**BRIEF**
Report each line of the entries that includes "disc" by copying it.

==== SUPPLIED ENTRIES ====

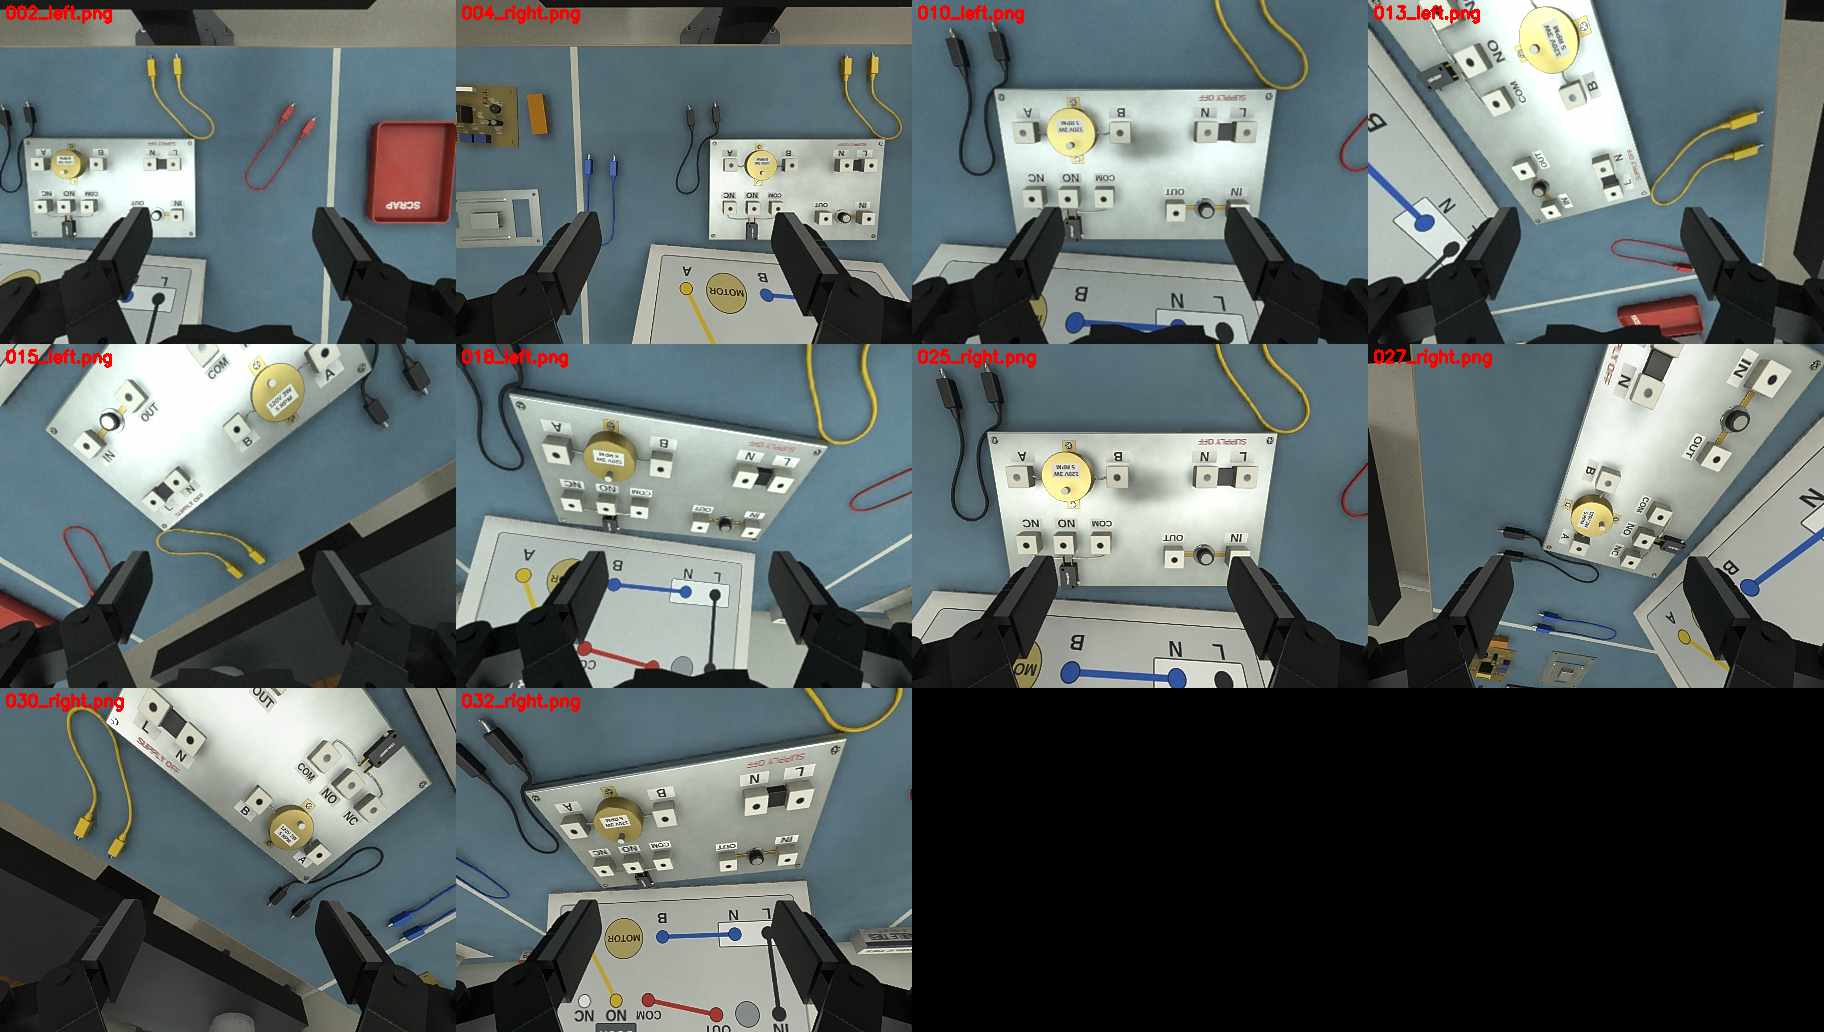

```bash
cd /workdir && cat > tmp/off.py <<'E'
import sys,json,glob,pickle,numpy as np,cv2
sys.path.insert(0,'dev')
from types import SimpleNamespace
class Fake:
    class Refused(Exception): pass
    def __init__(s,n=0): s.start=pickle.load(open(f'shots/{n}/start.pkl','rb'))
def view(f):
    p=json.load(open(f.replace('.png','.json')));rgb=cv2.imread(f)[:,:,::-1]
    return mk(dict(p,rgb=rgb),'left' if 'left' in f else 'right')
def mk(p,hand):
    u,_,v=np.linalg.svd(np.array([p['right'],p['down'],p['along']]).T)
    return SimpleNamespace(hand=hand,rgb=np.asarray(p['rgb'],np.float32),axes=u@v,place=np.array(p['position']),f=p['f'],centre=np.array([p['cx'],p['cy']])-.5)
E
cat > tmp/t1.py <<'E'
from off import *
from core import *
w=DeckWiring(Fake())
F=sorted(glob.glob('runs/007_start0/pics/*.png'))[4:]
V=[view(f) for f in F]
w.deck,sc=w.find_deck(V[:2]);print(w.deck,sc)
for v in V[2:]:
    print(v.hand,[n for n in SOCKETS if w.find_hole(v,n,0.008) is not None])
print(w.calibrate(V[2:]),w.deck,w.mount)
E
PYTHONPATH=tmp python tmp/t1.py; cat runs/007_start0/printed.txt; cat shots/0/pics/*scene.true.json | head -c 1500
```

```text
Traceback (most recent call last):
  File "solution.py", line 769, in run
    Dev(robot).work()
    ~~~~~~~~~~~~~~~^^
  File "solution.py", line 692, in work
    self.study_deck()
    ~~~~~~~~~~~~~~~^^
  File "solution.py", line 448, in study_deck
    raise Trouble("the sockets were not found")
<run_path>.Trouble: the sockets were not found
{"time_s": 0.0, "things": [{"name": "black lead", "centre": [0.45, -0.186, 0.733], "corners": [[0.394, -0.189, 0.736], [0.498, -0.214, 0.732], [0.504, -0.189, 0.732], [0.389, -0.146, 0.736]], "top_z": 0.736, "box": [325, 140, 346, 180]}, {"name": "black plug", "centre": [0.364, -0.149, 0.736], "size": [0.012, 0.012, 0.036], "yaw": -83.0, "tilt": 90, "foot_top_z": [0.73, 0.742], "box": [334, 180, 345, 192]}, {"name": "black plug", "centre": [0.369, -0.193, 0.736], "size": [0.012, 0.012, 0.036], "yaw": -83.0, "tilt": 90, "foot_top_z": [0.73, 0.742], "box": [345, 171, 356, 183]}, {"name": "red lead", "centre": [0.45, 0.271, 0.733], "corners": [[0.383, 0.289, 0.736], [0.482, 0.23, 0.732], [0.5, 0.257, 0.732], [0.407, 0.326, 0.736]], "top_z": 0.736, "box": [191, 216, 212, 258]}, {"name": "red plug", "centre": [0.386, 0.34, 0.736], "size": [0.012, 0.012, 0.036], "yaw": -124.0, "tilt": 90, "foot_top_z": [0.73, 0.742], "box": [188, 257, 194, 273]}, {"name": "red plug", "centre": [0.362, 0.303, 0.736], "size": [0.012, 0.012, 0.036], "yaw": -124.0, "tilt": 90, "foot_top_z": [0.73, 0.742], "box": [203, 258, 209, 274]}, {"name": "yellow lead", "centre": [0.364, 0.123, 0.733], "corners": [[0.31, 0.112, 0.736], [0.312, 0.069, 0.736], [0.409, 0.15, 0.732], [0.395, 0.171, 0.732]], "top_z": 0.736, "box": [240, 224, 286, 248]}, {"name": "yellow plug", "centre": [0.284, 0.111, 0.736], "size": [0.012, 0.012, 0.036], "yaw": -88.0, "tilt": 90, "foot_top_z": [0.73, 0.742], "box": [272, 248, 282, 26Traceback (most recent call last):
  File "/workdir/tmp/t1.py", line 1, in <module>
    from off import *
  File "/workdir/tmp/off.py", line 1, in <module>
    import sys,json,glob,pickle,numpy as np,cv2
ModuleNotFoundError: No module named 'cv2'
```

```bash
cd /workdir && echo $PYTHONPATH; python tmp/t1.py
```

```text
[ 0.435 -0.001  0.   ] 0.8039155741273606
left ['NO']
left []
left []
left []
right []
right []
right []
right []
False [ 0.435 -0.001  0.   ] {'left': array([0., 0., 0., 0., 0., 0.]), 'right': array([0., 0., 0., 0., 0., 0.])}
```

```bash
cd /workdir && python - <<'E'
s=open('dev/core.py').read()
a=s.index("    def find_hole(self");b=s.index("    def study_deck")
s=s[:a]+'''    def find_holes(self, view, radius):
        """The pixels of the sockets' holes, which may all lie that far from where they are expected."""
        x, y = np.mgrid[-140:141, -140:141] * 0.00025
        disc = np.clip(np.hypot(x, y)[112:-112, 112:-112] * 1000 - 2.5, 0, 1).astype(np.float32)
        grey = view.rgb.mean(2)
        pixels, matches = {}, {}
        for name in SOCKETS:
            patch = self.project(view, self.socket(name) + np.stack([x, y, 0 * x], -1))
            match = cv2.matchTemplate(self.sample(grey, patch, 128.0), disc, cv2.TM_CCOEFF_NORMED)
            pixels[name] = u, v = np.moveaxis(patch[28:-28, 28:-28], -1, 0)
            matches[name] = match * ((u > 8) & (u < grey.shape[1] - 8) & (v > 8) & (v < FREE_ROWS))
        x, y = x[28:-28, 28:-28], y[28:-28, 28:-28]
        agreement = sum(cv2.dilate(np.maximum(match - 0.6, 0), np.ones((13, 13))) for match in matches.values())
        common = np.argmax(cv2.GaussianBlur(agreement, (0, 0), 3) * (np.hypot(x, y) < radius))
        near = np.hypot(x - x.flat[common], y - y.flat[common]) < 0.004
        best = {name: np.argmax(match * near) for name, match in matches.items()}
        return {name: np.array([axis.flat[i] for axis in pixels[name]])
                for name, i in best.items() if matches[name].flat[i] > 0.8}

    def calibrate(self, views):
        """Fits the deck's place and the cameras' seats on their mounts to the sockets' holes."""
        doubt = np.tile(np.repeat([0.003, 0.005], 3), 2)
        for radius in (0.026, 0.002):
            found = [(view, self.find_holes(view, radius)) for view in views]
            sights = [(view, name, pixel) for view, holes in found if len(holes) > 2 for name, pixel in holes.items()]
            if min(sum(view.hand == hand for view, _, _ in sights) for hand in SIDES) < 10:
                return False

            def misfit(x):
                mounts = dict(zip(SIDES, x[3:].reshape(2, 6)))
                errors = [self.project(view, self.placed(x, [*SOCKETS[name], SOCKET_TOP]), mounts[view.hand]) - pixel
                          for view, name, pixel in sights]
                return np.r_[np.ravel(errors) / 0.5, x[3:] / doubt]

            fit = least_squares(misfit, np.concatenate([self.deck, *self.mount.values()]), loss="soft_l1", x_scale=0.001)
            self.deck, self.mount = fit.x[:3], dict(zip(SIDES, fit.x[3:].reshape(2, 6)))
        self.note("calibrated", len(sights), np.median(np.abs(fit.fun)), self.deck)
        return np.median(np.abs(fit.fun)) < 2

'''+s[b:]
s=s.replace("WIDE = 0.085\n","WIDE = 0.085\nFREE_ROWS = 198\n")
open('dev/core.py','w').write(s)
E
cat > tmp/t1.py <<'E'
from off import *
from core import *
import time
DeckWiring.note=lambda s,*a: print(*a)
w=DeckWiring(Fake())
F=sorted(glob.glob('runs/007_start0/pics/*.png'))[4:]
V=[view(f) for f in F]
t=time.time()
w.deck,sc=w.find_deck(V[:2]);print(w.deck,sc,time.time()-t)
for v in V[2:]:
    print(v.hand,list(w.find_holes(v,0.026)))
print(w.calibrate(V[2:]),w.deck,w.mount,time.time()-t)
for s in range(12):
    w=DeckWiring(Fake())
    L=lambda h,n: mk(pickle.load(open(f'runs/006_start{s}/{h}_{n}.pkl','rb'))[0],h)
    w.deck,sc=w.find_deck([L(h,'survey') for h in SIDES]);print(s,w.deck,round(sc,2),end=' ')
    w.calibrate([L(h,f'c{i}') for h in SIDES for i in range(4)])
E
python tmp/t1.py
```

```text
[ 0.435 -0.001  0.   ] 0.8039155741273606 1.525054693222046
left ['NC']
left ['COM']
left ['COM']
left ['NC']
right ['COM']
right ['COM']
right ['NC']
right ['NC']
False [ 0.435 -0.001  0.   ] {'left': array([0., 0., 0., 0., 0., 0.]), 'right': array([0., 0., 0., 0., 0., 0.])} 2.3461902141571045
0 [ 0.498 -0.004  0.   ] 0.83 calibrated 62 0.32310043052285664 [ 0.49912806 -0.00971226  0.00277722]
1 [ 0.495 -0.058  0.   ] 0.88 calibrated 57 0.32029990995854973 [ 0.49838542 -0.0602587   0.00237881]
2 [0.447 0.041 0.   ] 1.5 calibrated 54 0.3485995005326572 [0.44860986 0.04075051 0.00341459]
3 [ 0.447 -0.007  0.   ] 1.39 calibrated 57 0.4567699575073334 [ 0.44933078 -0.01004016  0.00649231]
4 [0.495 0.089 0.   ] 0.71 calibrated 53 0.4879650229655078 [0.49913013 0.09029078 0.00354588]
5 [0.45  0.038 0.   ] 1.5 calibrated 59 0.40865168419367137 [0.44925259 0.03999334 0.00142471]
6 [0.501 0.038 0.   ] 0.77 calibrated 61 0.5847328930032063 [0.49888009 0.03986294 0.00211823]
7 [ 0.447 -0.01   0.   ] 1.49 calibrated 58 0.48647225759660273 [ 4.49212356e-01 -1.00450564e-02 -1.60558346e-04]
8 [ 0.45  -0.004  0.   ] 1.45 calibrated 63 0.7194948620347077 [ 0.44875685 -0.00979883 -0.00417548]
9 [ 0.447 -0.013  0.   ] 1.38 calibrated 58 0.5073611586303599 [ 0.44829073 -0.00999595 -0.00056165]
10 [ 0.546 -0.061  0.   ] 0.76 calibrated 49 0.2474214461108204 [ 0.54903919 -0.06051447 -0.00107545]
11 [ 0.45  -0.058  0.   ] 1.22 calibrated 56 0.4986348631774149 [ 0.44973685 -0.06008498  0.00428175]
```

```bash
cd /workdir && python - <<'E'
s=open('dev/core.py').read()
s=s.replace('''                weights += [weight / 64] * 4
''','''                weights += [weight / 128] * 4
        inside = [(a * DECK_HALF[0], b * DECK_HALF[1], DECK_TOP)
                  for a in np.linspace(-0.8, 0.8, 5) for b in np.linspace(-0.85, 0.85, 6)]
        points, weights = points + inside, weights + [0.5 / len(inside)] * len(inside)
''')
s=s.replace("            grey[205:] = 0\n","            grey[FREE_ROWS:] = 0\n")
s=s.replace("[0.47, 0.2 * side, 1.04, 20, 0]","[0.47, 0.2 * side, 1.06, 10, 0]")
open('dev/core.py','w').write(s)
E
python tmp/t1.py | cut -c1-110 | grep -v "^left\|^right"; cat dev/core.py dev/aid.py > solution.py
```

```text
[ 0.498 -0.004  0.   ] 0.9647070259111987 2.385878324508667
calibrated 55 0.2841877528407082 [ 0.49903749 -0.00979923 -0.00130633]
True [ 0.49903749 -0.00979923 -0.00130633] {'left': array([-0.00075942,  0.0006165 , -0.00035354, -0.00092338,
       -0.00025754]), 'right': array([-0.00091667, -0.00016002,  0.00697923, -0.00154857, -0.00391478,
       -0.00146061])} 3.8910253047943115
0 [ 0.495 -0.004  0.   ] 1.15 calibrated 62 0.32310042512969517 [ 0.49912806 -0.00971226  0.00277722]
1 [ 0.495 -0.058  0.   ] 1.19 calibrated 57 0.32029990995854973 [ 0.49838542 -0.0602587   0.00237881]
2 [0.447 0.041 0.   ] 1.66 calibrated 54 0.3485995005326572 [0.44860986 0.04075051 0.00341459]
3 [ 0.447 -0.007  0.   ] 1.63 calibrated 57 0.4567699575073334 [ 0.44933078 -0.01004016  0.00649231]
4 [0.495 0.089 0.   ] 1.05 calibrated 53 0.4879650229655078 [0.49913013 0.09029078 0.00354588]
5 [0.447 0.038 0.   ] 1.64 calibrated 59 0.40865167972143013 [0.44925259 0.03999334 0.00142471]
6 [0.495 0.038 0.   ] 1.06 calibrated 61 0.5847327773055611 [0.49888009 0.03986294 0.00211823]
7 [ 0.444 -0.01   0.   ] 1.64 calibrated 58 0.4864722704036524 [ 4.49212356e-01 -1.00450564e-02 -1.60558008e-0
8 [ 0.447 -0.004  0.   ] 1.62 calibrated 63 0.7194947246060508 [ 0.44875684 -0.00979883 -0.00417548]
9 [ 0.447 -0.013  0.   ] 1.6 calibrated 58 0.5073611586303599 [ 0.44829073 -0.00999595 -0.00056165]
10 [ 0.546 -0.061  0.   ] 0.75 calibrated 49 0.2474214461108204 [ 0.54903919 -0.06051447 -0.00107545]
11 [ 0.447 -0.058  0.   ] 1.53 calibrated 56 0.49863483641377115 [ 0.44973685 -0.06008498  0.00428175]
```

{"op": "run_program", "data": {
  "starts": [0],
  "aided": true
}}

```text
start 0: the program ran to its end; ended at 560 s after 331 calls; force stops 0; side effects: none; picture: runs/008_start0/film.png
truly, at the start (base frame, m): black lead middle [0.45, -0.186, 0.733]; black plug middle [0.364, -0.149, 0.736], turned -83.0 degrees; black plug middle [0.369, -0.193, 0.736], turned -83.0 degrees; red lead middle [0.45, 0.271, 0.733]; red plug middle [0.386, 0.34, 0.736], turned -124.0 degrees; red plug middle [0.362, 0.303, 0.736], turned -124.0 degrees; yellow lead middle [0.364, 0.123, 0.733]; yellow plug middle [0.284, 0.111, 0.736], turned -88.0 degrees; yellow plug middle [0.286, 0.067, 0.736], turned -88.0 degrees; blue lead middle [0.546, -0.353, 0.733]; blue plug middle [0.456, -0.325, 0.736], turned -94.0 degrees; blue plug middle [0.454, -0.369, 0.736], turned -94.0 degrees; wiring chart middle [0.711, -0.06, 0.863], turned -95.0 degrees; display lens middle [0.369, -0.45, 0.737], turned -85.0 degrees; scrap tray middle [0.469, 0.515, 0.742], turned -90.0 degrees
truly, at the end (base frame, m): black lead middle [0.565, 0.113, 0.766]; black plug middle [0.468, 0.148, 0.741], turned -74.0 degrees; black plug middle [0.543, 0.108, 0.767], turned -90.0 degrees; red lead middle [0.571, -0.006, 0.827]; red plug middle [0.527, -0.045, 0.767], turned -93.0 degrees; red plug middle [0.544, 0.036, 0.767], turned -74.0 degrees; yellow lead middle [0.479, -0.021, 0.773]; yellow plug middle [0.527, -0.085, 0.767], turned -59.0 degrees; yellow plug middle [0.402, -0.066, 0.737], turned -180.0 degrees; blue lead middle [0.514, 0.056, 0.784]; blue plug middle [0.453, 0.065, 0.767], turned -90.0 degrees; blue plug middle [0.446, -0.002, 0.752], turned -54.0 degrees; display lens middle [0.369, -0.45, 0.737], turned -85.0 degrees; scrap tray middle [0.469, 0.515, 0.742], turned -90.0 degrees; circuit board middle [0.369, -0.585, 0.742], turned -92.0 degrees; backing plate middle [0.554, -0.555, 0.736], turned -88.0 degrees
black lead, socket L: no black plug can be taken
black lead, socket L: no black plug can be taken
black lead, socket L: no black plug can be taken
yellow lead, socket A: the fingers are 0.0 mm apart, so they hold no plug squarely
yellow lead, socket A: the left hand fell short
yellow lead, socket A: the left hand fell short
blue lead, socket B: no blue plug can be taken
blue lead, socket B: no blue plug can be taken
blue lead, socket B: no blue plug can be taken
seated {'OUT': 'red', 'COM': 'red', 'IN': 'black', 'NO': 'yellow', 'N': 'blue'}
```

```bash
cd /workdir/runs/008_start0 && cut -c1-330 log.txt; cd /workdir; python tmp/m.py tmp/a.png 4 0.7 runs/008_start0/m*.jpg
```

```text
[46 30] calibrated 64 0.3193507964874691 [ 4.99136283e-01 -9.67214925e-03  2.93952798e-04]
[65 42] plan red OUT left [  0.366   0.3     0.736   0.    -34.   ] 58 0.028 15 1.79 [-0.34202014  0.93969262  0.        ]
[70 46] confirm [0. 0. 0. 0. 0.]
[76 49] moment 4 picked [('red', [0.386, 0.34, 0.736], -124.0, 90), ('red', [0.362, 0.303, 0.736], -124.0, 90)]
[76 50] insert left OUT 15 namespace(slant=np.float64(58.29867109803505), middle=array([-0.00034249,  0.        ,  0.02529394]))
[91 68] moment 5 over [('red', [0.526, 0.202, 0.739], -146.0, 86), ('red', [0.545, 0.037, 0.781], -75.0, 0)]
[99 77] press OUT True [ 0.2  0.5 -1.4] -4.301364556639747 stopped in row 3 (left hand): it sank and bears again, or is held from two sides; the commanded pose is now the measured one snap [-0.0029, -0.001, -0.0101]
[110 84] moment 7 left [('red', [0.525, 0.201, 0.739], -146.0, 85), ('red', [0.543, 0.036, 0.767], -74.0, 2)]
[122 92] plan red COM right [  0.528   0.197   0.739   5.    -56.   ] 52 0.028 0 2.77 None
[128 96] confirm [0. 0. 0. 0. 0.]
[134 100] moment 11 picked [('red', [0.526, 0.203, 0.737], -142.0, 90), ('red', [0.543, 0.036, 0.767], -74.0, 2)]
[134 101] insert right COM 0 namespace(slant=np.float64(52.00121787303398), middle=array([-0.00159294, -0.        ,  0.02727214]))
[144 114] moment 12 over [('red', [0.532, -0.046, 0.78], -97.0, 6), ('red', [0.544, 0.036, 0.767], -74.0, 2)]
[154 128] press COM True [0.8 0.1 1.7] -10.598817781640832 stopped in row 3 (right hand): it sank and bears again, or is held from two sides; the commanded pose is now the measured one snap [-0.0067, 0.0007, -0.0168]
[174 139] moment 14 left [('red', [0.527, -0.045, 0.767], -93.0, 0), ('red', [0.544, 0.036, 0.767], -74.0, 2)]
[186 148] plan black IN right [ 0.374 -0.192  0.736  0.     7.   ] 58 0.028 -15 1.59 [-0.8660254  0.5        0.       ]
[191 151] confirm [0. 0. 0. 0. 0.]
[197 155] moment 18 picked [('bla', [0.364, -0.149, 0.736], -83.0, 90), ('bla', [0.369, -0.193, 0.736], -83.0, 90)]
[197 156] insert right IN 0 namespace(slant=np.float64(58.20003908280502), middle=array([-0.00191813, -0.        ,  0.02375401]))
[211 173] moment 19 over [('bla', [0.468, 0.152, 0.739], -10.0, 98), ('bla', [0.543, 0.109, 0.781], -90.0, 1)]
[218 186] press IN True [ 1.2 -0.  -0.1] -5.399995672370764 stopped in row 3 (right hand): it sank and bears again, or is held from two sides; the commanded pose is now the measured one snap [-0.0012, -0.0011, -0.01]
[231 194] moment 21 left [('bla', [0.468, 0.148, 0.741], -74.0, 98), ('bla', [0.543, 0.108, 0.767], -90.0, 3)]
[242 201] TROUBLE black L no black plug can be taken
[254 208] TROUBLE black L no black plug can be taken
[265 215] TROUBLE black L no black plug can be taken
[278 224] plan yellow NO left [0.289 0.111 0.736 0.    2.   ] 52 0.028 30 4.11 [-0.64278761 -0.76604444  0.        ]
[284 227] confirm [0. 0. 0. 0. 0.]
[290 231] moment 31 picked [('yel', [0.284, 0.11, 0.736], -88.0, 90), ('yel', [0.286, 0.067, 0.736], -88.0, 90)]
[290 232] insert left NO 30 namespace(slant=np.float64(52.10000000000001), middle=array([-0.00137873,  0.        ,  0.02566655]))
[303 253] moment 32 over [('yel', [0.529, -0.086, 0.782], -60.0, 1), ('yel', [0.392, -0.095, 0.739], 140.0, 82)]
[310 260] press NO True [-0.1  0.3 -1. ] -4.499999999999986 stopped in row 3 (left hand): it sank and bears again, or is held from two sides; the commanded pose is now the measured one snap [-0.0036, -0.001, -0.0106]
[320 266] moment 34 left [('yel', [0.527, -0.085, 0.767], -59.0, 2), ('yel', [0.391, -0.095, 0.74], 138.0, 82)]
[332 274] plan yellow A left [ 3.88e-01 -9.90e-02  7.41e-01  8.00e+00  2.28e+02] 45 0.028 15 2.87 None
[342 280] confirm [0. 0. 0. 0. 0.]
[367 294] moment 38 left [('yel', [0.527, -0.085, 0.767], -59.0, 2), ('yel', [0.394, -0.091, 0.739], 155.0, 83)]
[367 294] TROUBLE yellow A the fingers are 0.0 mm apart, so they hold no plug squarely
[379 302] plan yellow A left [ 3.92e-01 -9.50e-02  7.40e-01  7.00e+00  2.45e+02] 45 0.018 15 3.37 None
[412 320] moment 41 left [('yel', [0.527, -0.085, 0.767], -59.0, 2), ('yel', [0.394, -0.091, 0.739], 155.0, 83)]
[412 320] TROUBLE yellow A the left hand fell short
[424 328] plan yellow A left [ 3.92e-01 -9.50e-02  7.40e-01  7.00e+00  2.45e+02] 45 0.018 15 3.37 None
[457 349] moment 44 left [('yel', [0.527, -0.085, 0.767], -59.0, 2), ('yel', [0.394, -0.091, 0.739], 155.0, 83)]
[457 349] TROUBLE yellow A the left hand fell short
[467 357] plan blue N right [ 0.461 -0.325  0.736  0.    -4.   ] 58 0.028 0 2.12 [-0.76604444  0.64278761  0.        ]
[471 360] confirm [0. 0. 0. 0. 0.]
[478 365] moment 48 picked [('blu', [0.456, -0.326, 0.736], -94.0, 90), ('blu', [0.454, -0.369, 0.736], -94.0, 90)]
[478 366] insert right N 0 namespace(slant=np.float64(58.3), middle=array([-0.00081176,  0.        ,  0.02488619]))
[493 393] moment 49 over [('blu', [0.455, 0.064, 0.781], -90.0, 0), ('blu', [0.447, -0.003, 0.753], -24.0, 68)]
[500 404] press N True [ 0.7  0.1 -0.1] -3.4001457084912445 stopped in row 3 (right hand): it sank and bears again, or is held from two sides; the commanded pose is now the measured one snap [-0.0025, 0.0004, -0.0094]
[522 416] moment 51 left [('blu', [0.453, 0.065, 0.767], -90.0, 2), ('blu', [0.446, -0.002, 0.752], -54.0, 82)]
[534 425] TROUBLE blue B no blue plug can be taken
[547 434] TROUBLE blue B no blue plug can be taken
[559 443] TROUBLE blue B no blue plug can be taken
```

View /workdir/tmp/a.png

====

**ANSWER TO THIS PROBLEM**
        disc = np.clip(np.hypot(x, y)[112:-112, 112:-112] * 1000 - 2.5, 0, 1).astype(np.float32)
            match = cv2.matchTemplate(self.sample(grey, patch, 128.0), disc, cv2.TM_CCOEFF_NORMED)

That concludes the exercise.